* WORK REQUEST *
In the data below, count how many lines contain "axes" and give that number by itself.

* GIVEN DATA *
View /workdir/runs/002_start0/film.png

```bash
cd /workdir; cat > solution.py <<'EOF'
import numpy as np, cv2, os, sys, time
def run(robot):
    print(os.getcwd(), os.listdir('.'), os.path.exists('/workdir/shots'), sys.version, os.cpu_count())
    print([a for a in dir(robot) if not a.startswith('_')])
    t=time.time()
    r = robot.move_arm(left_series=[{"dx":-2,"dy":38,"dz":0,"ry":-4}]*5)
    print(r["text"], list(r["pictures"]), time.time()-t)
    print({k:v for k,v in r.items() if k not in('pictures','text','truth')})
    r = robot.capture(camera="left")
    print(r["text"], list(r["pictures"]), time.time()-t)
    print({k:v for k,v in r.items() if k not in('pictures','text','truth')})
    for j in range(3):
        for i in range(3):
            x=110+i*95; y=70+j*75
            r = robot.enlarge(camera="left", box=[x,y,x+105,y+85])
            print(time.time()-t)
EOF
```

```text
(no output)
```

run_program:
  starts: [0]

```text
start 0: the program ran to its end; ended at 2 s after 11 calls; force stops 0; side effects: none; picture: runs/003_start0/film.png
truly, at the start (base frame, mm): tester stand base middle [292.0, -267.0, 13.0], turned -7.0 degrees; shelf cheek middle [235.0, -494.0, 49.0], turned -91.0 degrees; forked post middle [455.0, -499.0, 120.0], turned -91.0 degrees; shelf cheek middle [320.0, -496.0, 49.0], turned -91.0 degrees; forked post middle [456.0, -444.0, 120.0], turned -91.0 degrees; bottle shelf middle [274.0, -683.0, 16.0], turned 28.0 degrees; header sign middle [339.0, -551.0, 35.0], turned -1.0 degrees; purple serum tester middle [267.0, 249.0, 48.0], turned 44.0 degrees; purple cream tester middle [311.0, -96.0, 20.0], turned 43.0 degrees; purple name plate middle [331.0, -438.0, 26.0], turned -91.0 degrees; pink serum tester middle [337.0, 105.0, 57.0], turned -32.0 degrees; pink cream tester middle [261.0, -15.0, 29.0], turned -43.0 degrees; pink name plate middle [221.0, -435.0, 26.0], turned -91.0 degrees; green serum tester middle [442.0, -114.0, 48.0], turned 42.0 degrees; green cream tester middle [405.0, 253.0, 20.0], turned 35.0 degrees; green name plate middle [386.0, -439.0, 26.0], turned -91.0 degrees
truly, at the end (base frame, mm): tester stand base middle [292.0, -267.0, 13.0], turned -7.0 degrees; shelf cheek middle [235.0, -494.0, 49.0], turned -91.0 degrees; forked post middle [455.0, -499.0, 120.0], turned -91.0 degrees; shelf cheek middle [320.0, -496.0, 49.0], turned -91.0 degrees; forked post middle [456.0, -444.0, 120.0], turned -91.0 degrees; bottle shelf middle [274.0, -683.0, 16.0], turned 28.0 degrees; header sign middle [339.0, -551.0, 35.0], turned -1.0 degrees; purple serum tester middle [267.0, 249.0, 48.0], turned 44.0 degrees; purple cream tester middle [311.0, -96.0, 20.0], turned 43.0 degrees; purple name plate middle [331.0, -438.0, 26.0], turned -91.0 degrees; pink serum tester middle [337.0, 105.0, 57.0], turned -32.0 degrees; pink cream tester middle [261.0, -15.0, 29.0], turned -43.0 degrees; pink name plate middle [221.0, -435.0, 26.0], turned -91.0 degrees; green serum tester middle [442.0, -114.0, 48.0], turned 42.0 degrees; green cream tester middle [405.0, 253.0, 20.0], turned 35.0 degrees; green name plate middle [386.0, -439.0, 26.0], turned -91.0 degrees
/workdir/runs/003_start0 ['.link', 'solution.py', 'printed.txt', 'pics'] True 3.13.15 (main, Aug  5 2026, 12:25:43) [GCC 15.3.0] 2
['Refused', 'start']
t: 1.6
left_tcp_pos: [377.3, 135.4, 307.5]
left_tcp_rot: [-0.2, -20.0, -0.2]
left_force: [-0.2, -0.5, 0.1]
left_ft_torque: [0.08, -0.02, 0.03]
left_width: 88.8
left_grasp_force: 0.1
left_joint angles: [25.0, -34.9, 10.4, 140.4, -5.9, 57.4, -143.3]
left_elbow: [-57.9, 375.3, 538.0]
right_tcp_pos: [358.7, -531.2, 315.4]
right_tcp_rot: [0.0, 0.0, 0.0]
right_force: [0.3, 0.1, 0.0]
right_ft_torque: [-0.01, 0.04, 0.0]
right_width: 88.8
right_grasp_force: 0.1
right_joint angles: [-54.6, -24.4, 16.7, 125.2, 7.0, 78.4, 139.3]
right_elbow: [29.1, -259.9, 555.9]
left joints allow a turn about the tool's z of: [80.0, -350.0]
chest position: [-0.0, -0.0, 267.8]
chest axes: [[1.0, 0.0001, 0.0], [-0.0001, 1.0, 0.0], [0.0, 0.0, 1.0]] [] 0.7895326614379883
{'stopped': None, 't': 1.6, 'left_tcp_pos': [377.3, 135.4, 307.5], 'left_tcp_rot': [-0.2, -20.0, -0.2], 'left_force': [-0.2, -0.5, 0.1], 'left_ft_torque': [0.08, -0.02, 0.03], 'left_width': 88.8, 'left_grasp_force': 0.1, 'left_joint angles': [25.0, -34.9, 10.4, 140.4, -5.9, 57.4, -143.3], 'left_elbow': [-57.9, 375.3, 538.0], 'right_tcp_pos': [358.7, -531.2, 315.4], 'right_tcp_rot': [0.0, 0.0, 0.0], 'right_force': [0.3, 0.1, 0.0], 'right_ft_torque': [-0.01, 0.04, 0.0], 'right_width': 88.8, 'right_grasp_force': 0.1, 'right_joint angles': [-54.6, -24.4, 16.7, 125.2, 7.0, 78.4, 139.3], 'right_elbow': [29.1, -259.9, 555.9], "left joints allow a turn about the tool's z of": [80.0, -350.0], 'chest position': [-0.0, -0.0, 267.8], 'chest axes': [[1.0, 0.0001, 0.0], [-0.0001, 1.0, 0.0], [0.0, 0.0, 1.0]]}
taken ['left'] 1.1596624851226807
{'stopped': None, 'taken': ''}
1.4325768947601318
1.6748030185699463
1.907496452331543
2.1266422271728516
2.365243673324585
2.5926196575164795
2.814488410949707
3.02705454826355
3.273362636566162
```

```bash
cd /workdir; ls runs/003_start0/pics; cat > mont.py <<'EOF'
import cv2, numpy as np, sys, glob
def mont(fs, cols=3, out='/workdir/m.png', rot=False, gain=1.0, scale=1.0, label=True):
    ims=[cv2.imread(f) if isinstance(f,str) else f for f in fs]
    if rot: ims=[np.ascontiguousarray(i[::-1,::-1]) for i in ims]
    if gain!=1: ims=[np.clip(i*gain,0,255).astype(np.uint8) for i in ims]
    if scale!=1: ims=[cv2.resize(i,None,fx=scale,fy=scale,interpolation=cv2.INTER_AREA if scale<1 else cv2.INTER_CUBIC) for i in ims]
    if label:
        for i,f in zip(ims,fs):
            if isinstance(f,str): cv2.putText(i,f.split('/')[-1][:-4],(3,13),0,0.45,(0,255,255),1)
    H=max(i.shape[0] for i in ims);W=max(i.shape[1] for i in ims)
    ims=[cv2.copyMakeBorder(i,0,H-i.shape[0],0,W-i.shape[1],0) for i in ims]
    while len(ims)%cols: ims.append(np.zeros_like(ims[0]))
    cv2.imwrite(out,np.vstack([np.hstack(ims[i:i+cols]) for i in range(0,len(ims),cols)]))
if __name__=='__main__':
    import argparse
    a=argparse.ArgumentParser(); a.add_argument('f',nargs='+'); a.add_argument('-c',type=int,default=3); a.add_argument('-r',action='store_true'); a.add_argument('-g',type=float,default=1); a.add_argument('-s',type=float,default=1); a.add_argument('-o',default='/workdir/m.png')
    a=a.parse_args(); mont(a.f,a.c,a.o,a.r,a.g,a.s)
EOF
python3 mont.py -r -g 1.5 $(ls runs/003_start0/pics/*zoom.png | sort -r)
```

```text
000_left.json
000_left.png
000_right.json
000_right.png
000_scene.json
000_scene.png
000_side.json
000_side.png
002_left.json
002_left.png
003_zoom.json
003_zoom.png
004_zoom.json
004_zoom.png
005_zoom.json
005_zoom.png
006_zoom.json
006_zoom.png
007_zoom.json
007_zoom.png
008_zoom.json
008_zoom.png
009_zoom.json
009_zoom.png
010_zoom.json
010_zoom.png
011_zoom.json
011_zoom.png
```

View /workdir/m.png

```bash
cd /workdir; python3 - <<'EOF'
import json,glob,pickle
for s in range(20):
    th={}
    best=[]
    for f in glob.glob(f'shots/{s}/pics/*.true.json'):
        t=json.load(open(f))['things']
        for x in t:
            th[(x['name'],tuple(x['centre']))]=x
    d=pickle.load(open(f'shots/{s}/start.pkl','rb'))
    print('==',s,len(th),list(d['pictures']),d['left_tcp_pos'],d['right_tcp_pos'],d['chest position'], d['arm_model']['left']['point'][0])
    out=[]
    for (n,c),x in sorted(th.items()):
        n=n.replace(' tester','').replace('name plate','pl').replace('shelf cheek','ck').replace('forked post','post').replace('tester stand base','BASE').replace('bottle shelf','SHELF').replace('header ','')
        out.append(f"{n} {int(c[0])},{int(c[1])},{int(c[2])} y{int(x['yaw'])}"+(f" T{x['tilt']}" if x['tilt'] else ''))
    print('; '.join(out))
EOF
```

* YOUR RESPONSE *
2